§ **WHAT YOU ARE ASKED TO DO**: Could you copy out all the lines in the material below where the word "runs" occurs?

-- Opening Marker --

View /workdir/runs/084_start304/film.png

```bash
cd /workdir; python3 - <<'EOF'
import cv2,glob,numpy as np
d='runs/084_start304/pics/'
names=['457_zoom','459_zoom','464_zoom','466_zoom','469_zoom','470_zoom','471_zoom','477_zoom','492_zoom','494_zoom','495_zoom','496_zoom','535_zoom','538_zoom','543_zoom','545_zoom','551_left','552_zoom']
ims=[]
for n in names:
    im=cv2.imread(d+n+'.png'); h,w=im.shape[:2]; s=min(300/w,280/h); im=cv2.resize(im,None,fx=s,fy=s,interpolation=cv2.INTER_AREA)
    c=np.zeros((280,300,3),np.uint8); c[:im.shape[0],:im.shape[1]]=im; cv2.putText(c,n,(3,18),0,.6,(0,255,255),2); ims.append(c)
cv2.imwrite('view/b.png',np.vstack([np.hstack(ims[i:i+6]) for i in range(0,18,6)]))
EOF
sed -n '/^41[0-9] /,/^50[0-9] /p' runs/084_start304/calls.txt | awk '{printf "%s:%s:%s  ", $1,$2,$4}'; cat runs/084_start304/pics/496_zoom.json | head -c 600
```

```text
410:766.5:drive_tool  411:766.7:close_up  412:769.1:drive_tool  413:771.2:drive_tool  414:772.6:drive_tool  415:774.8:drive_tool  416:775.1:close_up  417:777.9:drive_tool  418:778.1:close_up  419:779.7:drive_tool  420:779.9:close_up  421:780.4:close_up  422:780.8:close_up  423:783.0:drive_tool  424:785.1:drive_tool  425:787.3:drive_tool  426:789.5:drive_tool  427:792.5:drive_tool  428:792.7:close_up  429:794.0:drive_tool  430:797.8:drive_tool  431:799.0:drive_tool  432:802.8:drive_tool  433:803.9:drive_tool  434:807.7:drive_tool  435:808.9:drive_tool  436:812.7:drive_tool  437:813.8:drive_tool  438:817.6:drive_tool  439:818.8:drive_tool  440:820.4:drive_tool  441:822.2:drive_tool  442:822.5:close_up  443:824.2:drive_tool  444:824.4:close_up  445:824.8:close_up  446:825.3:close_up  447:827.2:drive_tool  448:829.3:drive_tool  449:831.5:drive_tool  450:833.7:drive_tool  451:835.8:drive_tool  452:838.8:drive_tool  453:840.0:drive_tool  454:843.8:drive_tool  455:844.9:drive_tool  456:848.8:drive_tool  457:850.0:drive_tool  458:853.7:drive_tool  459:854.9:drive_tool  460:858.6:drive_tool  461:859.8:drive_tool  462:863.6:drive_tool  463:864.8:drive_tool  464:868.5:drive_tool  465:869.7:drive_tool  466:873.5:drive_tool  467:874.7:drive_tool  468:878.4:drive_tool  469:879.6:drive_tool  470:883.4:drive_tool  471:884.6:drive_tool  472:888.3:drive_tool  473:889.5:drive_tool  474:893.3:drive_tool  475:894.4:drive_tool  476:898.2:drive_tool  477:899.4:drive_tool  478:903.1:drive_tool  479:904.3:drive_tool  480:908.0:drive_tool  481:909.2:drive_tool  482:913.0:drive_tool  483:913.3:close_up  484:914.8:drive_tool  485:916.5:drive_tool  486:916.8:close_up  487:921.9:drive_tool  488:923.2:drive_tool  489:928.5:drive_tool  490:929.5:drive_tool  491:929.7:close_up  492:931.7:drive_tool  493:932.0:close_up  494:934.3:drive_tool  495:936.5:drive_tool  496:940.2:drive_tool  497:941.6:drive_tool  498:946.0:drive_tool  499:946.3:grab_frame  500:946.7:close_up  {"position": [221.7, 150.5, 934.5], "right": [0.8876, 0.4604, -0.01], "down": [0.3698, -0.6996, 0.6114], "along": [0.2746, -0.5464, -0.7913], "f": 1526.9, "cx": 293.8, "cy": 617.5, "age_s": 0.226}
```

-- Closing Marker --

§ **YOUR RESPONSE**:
View /workdir/runs/084_start304/film.png
d='runs/084_start304/pics/'
sed -n '/^41[0-9] /,/^50[0-9] /p' runs/084_start304/calls.txt | awk '{printf "%s:%s:%s  ", $1,$2,$4}'; cat runs/084_start304/pics/496_zoom.json | head -c 600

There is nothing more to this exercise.